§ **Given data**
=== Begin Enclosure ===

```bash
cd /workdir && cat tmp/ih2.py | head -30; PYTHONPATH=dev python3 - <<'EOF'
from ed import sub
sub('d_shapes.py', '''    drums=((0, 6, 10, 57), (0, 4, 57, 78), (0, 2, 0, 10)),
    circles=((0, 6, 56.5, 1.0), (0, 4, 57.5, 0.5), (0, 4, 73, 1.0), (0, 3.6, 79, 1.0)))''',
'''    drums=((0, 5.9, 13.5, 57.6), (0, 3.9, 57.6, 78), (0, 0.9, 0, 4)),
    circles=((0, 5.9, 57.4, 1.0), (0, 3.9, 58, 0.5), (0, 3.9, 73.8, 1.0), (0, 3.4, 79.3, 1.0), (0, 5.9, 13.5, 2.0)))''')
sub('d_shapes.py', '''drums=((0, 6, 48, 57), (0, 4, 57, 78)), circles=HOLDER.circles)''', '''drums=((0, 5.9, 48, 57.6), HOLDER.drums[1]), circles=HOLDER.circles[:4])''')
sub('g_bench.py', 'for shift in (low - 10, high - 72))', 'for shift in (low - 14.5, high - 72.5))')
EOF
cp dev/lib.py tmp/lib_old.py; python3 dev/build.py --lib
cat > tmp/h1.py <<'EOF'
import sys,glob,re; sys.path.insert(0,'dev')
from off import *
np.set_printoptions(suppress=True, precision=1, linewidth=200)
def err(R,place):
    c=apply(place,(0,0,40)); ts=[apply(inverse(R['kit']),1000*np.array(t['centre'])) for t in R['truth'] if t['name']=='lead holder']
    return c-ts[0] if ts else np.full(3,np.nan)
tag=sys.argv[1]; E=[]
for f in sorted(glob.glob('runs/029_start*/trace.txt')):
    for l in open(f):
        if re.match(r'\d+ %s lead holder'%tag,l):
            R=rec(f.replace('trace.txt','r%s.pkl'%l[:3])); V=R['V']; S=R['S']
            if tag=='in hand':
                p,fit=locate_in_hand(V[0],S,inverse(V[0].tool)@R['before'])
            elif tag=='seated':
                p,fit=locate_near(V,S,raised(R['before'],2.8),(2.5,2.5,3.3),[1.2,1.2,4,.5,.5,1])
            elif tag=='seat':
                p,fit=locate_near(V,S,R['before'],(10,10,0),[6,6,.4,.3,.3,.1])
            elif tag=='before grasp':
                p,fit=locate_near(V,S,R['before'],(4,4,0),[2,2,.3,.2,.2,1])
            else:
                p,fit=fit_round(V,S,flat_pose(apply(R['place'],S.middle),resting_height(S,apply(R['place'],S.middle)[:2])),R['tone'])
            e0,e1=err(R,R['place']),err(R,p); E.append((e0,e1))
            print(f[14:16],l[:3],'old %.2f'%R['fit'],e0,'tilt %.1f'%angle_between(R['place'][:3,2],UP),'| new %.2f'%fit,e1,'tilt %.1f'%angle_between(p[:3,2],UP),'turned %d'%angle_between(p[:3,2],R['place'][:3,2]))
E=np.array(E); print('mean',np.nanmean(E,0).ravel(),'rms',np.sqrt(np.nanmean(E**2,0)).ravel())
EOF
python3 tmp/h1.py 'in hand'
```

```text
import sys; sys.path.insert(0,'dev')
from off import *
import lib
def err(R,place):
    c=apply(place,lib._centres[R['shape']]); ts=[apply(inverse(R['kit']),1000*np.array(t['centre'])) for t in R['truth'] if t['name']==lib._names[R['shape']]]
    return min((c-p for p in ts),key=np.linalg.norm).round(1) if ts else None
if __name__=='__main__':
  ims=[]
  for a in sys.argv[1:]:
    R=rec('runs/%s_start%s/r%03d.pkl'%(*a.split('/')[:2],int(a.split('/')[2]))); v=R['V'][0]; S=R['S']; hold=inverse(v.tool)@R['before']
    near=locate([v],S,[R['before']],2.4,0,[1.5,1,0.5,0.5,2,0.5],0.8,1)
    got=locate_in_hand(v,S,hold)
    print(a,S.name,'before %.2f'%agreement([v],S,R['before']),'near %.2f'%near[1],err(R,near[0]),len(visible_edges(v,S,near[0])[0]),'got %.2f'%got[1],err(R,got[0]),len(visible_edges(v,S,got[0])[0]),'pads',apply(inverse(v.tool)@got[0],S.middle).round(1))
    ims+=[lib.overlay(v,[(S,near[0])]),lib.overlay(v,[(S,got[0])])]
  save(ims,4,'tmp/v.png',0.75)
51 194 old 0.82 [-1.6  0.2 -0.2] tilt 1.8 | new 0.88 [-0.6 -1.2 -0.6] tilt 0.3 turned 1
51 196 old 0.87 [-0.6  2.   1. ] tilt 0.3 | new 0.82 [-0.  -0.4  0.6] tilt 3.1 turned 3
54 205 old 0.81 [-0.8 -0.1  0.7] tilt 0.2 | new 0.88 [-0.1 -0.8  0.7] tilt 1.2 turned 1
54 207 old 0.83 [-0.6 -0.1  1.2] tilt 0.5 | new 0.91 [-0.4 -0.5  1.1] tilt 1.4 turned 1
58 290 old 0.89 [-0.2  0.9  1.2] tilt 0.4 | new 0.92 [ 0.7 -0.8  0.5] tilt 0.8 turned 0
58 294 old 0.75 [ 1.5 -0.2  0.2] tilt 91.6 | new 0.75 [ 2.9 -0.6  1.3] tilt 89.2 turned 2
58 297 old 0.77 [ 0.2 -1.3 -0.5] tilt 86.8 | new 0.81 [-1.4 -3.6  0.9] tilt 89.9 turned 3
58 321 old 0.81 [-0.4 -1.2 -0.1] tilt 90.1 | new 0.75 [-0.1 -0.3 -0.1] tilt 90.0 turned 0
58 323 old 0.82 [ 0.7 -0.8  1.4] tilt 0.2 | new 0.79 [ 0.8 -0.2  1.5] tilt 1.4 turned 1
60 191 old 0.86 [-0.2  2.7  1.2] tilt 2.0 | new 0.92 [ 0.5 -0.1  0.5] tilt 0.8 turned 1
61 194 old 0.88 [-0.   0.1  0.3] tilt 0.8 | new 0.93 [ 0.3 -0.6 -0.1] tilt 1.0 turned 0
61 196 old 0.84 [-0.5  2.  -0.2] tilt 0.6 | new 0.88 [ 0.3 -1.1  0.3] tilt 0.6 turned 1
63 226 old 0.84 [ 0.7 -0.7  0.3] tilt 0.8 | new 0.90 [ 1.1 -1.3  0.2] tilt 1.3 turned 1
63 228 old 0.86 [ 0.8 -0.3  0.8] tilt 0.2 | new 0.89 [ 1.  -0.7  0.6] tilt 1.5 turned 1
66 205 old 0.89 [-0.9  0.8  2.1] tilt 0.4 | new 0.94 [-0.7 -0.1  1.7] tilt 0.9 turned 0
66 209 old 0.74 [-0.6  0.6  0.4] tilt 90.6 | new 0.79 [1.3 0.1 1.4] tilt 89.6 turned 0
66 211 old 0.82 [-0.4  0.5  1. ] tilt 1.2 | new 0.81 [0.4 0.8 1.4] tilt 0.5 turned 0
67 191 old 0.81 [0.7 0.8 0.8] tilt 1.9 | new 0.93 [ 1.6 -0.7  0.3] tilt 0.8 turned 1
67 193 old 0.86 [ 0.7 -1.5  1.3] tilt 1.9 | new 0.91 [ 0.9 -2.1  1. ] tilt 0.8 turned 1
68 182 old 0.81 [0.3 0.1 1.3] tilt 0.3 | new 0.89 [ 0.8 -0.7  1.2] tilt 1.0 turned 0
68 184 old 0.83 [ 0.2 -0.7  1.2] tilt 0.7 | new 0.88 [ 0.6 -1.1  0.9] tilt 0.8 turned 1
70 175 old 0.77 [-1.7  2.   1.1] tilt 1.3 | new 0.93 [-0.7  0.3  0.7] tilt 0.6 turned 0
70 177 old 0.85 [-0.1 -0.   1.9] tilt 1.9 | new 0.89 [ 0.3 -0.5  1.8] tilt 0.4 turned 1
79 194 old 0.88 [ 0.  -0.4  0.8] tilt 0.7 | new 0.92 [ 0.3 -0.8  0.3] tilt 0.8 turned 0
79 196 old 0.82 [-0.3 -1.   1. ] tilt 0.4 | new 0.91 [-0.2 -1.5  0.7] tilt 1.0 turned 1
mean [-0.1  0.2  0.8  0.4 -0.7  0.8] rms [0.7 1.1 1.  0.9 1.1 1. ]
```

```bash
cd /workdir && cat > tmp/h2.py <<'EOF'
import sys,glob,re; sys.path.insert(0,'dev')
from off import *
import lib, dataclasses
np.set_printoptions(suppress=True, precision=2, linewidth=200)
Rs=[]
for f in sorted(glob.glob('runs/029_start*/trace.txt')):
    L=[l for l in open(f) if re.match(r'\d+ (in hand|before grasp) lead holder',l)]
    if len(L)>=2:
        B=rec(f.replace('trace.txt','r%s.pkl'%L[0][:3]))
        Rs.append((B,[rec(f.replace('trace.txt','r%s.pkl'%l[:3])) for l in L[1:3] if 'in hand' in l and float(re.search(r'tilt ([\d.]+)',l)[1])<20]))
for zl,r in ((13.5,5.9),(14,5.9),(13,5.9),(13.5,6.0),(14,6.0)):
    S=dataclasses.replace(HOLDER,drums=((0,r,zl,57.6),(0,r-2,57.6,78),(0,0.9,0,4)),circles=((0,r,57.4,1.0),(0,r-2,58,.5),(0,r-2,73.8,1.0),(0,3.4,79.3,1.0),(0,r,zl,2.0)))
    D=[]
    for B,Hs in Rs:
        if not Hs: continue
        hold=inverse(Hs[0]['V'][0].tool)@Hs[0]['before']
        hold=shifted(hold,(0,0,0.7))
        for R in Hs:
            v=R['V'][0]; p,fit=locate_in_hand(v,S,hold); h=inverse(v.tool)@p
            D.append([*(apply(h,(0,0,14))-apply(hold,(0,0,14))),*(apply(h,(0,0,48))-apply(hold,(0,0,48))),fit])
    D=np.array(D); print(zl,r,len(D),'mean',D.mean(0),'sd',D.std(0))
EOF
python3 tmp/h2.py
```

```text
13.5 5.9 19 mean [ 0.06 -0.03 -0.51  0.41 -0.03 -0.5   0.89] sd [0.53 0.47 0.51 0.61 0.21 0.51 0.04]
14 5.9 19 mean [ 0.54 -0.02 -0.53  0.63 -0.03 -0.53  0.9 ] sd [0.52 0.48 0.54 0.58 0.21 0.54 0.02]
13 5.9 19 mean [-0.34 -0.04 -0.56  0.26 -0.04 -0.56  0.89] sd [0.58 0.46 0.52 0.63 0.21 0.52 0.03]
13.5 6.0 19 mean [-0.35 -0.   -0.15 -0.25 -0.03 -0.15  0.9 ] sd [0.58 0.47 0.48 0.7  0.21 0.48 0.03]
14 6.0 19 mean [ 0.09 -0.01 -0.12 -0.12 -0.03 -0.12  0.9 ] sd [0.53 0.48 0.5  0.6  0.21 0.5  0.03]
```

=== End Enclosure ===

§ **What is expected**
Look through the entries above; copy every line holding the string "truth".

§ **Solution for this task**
    c=apply(place,(0,0,40)); ts=[apply(inverse(R['kit']),1000*np.array(t['centre'])) for t in R['truth'] if t['name']=='lead holder']
    c=apply(place,lib._centres[R['shape']]); ts=[apply(inverse(R['kit']),1000*np.array(t['centre'])) for t in R['truth'] if t['name']==lib._names[R['shape']]]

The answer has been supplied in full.